Control Variables: Control Groups:
Set a distinct rule or base value for a variable causative factor. Are single-study groups that create a frame of reference for other samples.
Remain completely consistent across time. Are controlled by variables.
Can affect sets or a singular value. Do not directly affect statistical results.
Are not created from a sampled population. Are always created from a population of samples.
May change over time.

Other types of variables

Other types of variables in experiments are:

  • independent variables
  • dependent variables
  • Qualitative variables
  • Categorical variables
  • continuous variables
  • interval variables and ratio variables
  • binary variables
  • mediator variable
  • moderator variable

FAQs

A control variable is a scientific safeguard that details a factor in a study that should (ideally) be kept the same. It can also set out what factors should be accounted for and excluded from causative arguments.

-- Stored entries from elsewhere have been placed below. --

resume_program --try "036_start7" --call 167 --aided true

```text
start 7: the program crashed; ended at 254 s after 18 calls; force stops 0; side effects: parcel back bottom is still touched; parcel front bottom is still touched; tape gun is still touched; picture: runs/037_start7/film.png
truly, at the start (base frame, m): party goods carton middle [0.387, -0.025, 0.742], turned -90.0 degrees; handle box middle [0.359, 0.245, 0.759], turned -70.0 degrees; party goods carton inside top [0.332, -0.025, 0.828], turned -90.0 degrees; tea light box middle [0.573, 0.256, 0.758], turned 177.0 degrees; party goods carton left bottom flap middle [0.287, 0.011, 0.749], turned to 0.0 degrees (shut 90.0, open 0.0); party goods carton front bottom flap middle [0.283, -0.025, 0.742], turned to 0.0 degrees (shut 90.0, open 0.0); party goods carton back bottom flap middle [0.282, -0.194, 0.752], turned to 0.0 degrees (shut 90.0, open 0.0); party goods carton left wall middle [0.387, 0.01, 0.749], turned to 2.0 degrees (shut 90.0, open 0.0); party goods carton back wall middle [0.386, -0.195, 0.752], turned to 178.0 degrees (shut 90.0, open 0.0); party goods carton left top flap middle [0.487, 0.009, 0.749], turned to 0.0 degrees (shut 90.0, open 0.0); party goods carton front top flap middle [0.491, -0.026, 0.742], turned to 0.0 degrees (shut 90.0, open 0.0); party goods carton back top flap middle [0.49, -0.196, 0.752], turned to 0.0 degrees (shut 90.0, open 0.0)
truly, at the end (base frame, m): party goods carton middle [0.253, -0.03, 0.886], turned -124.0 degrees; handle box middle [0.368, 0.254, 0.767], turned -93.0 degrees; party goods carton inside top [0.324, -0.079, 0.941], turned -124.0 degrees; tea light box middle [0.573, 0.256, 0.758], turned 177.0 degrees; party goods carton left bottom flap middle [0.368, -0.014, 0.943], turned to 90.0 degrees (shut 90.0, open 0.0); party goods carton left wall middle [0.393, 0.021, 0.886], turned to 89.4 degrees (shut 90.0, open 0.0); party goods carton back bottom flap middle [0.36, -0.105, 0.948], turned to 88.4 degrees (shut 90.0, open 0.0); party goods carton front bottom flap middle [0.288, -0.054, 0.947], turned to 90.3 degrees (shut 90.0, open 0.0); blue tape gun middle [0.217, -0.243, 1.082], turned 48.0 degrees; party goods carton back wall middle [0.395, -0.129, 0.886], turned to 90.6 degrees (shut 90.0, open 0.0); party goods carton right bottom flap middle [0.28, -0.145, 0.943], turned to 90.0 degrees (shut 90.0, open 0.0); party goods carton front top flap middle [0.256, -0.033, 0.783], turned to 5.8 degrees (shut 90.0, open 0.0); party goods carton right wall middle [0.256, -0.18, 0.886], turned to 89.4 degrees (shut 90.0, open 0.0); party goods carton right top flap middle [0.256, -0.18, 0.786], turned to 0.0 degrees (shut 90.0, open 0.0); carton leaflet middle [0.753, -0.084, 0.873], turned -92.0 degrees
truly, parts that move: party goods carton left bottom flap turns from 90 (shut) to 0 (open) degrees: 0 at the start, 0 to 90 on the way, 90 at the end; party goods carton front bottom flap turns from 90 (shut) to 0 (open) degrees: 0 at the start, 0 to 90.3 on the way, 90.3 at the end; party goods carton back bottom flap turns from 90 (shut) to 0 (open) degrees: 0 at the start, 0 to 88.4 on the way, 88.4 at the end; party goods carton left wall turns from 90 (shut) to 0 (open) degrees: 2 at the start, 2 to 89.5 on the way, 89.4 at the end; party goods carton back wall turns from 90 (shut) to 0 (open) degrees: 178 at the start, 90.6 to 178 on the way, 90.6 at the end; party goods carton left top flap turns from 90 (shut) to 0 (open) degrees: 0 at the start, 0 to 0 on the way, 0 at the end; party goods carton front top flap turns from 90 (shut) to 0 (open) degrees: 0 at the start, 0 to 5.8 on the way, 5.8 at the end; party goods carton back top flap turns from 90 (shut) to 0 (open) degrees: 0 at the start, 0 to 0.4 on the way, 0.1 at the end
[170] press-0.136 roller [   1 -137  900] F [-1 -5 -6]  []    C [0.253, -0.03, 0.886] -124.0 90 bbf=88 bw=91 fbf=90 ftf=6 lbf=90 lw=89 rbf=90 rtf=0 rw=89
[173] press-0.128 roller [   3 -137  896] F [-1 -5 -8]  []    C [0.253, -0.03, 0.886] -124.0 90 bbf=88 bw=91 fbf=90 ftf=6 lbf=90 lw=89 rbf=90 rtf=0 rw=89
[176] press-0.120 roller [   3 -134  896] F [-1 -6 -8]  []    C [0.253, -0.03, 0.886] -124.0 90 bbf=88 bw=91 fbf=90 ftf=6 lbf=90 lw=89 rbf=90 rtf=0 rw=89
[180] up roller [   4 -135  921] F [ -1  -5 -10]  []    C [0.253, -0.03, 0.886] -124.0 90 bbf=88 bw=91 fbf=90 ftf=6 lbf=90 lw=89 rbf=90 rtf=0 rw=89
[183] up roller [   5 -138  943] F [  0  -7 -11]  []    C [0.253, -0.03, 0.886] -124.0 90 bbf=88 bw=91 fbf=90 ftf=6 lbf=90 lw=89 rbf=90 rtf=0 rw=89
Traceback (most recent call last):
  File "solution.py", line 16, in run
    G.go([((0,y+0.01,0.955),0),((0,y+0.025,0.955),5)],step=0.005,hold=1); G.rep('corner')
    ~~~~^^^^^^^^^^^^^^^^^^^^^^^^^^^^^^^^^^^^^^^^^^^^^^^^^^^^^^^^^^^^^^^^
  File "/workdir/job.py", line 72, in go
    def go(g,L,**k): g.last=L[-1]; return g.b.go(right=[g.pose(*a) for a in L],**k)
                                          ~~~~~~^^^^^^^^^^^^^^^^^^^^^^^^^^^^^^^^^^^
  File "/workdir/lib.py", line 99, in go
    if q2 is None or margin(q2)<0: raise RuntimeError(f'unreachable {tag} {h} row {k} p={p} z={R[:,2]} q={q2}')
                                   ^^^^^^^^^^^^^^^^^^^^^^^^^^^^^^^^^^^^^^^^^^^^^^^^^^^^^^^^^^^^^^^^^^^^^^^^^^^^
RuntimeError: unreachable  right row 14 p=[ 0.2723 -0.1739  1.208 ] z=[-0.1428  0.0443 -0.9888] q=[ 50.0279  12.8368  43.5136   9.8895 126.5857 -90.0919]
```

Control variables add immense statistical power and validity. They are an easy-to-use, effective way to guard against confounding factors that might warp our understanding of a complex topic.

Variables can be controlled through randomized assignment of research subjects into the test group, spreading possible influences evenly. Another method can be standardized procedures, ensuring the continuity of the impact. And if these are not enough, statistical methods such as regression analysis and ANOVA can be helpful.